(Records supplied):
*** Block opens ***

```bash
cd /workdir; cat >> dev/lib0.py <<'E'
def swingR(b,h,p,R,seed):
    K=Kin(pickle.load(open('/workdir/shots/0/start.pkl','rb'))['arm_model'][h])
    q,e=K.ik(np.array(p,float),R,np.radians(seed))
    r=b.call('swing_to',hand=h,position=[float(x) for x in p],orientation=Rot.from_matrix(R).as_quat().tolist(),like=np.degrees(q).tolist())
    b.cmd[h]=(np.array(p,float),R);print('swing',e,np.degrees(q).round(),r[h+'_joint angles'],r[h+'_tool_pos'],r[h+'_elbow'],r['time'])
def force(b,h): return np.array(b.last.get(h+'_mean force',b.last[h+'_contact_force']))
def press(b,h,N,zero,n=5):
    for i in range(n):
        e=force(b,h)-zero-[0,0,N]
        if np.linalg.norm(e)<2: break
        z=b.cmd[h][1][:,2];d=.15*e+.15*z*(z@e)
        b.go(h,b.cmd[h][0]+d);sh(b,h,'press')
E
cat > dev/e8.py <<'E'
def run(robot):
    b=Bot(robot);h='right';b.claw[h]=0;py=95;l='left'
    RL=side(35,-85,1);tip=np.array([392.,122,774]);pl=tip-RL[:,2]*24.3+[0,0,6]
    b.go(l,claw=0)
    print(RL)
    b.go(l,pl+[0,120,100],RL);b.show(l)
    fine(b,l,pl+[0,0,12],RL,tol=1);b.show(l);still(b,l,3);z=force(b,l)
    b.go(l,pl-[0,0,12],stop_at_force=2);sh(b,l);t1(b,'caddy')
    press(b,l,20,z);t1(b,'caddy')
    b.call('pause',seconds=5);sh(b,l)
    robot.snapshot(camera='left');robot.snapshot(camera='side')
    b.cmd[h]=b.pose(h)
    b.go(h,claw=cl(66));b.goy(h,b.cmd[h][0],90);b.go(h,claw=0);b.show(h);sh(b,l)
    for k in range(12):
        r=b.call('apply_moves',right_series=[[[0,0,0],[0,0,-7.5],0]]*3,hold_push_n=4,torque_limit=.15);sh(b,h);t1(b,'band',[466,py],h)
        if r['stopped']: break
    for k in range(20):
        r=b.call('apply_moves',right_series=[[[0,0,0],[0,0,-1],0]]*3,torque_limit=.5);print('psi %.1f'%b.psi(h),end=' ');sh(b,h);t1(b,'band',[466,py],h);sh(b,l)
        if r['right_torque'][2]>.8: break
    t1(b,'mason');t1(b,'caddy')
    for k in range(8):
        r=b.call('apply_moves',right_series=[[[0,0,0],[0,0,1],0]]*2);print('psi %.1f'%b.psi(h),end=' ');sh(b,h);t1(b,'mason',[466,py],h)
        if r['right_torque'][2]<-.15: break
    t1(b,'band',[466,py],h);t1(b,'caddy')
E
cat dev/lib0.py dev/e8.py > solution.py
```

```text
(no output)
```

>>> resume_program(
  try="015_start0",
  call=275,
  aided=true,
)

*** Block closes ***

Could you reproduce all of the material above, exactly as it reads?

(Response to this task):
```bash
cd /workdir; cat >> dev/lib0.py <<'E'
def swingR(b,h,p,R,seed):
    K=Kin(pickle.load(open('/workdir/shots/0/start.pkl','rb'))['arm_model'][h])
    q,e=K.ik(np.array(p,float),R,np.radians(seed))
    r=b.call('swing_to',hand=h,position=[float(x) for x in p],orientation=Rot.from_matrix(R).as_quat().tolist(),like=np.degrees(q).tolist())
    b.cmd[h]=(np.array(p,float),R);print('swing',e,np.degrees(q).round(),r[h+'_joint angles'],r[h+'_tool_pos'],r[h+'_elbow'],r['time'])
def force(b,h): return np.array(b.last.get(h+'_mean force',b.last[h+'_contact_force']))
def press(b,h,N,zero,n=5):
    for i in range(n):
        e=force(b,h)-zero-[0,0,N]
        if np.linalg.norm(e)<2: break
        z=b.cmd[h][1][:,2];d=.15*e+.15*z*(z@e)
        b.go(h,b.cmd[h][0]+d);sh(b,h,'press')
E
cat > dev/e8.py <<'E'
def run(robot):
    b=Bot(robot);h='right';b.claw[h]=0;py=95;l='left'
    RL=side(35,-85,1);tip=np.array([392.,122,774]);pl=tip-RL[:,2]*24.3+[0,0,6]
    b.go(l,claw=0)
    print(RL)
    b.go(l,pl+[0,120,100],RL);b.show(l)
    fine(b,l,pl+[0,0,12],RL,tol=1);b.show(l);still(b,l,3);z=force(b,l)
    b.go(l,pl-[0,0,12],stop_at_force=2);sh(b,l);t1(b,'caddy')
    press(b,l,20,z);t1(b,'caddy')
    b.call('pause',seconds=5);sh(b,l)
    robot.snapshot(camera='left');robot.snapshot(camera='side')
    b.cmd[h]=b.pose(h)
    b.go(h,claw=cl(66));b.goy(h,b.cmd[h][0],90);b.go(h,claw=0);b.show(h);sh(b,l)
    for k in range(12):
        r=b.call('apply_moves',right_series=[[[0,0,0],[0,0,-7.5],0]]*3,hold_push_n=4,torque_limit=.15);sh(b,h);t1(b,'band',[466,py],h)
        if r['stopped']: break
    for k in range(20):
        r=b.call('apply_moves',right_series=[[[0,0,0],[0,0,-1],0]]*3,torque_limit=.5);print('psi %.1f'%b.psi(h),end=' ');sh(b,h);t1(b,'band',[466,py],h);sh(b,l)
        if r['right_torque'][2]>.8: break
    t1(b,'mason');t1(b,'caddy')
    for k in range(8):
        r=b.call('apply_moves',right_series=[[[0,0,0],[0,0,1],0]]*2);print('psi %.1f'%b.psi(h),end=' ');sh(b,h);t1(b,'mason',[466,py],h)
        if r['right_torque'][2]<-.15: break
    t1(b,'band',[466,py],h);t1(b,'caddy')
E
cat dev/lib0.py dev/e8.py > solution.py
```

```text
(no output)
```

>>> resume_program(
  try="015_start0",
  call=275,
  aided=true,
)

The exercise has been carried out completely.